None of that has much to do with the reality of the city, I am aware, and sometimes the dreams seem buried by car washes and mini-malls, smog and traffic and urban wretchedness. But "L.A. Story" is a light-hearted fantasy that asks us to accept one small possibility, and promises us we may find contentment if we keep an open mind. That possibility is that a giant electrical traffic warning billboard might one day start sending personal messages to a TV weatherman, suggesting how he can make improvements in his life.
The weatherman is named Harris K. Telemacher (Martin), and he specializes in goofy weather reports that have little connection with actual climatic conditions.
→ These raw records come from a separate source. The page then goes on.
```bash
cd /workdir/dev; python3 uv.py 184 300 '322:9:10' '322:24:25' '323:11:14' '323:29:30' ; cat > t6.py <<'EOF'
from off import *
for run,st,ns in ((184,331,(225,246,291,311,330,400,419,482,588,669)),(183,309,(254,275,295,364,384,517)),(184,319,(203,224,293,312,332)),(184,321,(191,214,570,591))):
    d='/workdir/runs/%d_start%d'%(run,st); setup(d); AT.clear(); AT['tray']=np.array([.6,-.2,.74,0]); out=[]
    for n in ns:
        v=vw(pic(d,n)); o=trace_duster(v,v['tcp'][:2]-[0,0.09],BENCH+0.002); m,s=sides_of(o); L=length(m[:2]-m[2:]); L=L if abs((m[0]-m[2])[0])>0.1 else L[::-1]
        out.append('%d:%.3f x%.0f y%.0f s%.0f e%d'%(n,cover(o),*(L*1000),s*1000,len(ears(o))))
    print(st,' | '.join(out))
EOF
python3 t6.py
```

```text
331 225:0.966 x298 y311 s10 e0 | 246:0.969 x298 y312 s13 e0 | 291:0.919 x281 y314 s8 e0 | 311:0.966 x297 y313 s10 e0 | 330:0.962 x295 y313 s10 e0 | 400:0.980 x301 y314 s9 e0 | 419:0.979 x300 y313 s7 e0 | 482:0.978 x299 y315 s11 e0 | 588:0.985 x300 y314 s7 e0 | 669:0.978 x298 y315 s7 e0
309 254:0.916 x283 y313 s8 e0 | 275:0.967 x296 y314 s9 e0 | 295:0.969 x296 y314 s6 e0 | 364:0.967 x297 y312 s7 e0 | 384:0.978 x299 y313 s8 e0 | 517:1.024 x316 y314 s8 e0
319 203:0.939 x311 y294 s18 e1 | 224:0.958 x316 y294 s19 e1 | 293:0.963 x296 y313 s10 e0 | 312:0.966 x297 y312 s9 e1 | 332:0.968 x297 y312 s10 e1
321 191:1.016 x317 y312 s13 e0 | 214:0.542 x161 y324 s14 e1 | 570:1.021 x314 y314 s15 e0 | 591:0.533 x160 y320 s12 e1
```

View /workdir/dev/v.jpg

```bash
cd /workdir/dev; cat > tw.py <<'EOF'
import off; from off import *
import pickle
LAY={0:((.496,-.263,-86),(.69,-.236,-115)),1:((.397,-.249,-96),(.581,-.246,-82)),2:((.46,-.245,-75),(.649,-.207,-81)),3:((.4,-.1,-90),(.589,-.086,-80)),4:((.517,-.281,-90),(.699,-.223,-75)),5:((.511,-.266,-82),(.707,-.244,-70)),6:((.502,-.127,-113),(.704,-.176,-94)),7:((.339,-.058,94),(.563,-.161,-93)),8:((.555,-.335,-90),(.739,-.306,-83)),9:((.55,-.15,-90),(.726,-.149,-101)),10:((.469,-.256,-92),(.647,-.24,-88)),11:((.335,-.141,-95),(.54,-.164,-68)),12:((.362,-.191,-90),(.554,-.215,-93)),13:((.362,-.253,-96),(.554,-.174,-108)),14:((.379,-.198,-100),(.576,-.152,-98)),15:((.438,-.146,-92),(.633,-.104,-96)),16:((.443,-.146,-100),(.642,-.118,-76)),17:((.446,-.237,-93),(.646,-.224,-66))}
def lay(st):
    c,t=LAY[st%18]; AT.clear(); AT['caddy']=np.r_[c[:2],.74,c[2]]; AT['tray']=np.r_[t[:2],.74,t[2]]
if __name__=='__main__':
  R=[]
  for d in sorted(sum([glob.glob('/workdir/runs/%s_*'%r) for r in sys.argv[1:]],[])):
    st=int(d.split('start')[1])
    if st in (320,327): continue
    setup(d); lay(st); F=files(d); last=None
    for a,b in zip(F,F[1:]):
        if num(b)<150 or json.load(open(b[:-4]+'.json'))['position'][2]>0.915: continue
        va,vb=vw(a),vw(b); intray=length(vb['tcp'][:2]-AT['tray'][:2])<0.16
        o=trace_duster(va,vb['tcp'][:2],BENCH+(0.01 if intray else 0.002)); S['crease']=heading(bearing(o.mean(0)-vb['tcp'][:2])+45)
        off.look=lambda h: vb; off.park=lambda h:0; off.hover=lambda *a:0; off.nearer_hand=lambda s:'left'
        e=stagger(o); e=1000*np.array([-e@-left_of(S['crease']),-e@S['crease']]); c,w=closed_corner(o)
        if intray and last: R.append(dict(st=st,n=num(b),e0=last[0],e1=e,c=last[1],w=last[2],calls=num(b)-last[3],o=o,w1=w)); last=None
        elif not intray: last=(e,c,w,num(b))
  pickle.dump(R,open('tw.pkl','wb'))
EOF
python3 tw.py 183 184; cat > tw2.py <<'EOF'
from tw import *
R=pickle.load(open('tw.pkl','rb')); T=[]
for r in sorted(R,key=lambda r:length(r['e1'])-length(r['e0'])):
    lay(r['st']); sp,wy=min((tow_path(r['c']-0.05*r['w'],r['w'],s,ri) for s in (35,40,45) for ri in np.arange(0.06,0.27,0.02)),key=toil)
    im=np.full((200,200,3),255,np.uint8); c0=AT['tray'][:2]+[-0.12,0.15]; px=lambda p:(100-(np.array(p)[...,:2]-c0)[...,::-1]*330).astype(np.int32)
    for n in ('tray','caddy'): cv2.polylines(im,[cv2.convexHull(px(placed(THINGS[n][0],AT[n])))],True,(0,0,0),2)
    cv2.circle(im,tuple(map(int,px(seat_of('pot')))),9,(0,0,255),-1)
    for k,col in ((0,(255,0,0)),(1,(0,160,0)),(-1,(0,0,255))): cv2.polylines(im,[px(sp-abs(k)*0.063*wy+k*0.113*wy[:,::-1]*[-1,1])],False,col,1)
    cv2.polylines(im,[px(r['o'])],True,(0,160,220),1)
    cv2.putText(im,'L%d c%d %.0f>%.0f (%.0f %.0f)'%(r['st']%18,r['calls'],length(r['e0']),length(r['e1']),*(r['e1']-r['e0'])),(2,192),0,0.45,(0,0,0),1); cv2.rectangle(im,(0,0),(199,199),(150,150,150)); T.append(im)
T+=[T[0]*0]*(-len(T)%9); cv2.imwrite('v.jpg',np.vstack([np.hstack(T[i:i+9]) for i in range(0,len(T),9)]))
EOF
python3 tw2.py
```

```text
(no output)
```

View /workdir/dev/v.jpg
He makes enough money to move in an affluent circle of beautiful people who seem prepared to sit in the sunshine ordering cappuccino for the rest of their lives. Then Telemacher is fired, and discovers that his girlfriend (Marilu Henner) is having an affair, and with relief and a certain feeling of freedom he walks out of the relationship and takes stock of his life, inspired by the sentient highway sign. (He is not without his own difficulties in believing that the sign is on the level; the first time it talks to him, he looks around in paranoid despair, convinced he's on "Candid Camera.") The sign urges him to telephone a number that's been given to him by a friendly Valley Girl in a clothing store, and before long he finds himself in an energetic relationship with SanDeE(STAR) (Sarah Jessica Parker), who like many Southern Californians spells her name as if it were an explosion at the type foundry.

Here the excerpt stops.